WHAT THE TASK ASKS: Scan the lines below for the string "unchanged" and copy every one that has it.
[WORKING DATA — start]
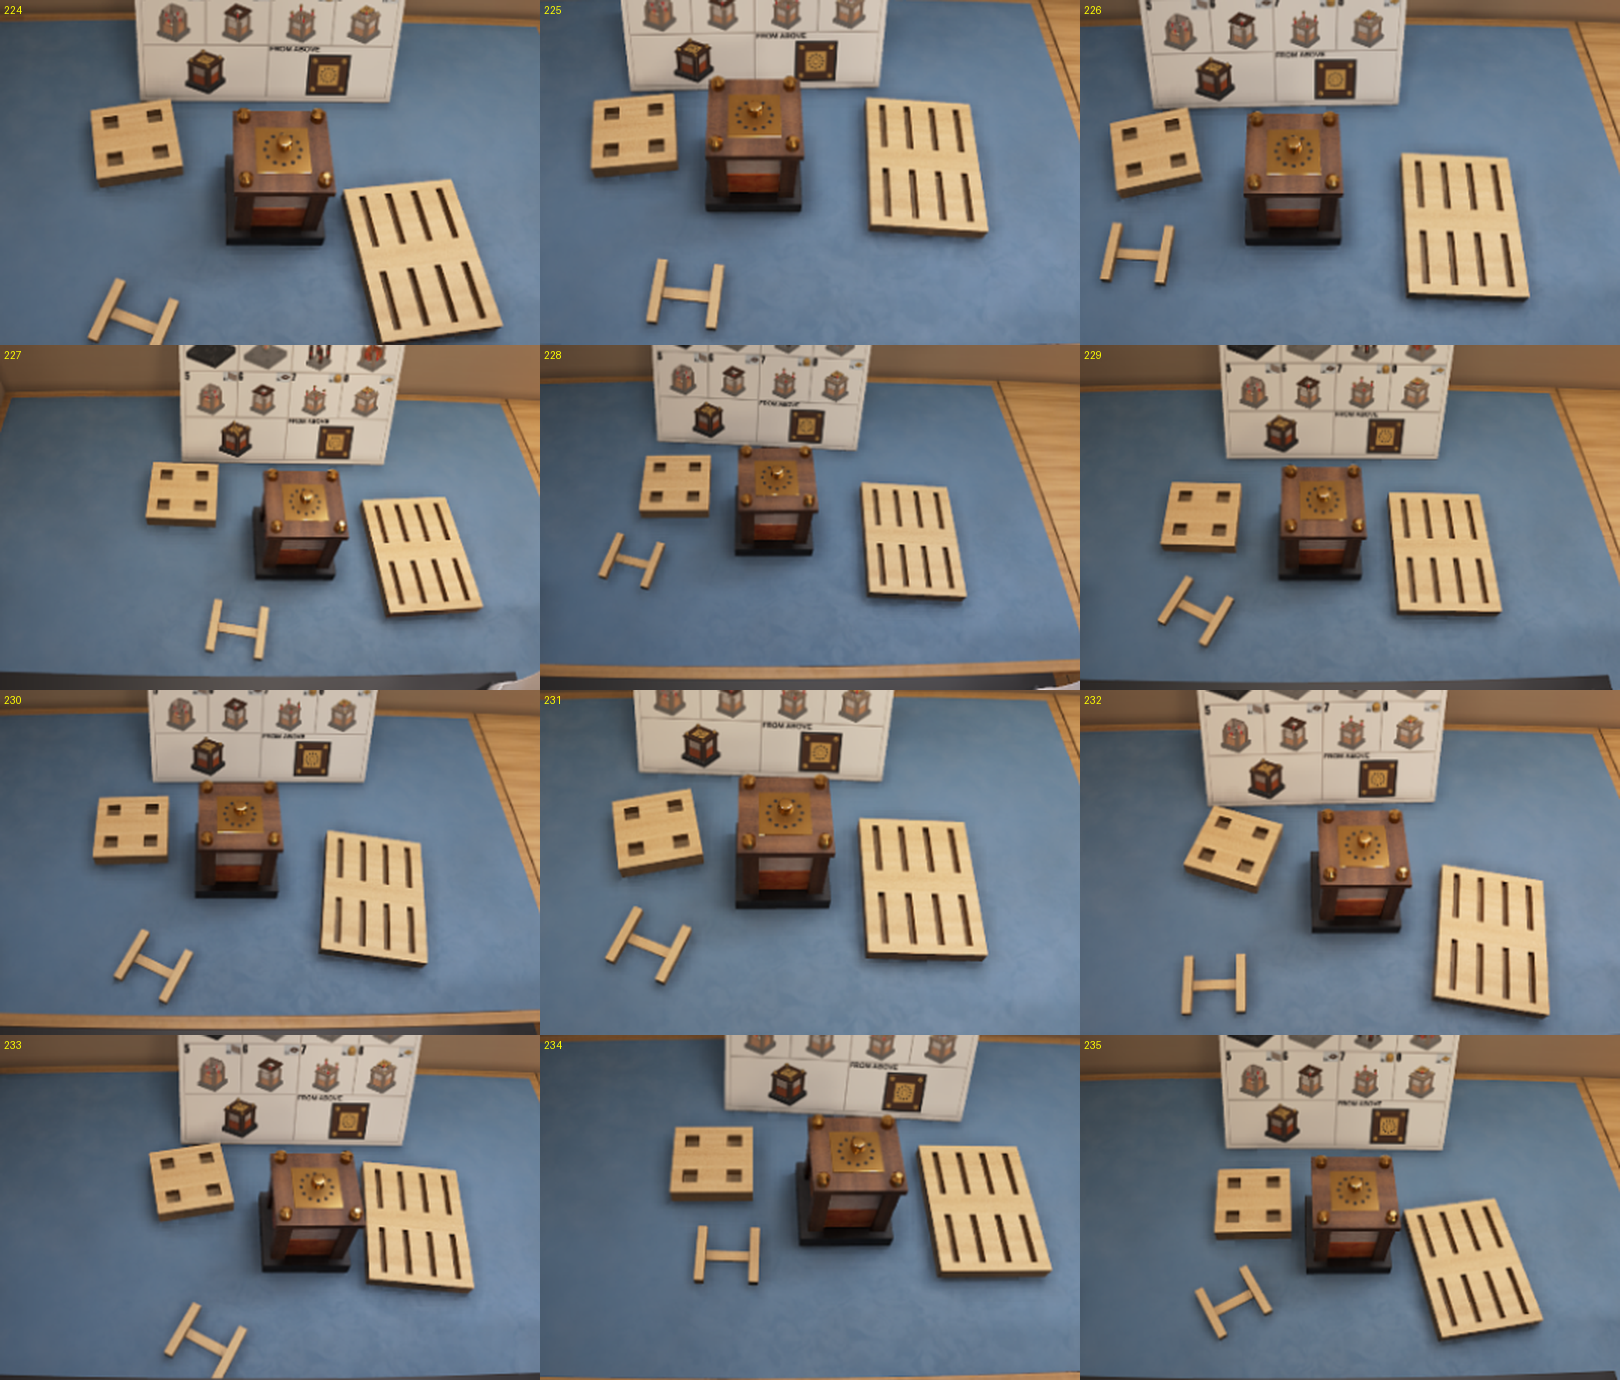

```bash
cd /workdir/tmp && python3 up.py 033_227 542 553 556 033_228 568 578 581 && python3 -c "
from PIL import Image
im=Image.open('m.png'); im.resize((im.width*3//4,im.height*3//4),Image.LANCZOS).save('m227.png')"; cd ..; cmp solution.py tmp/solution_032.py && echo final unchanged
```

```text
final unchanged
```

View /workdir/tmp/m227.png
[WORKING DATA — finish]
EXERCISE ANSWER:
im=Image.open('m.png'); im.resize((im.width*3//4,im.height*3//4),Image.LANCZOS).save('m227.png')"; cd ..; cmp solution.py tmp/solution_032.py && echo final unchanged
final unchanged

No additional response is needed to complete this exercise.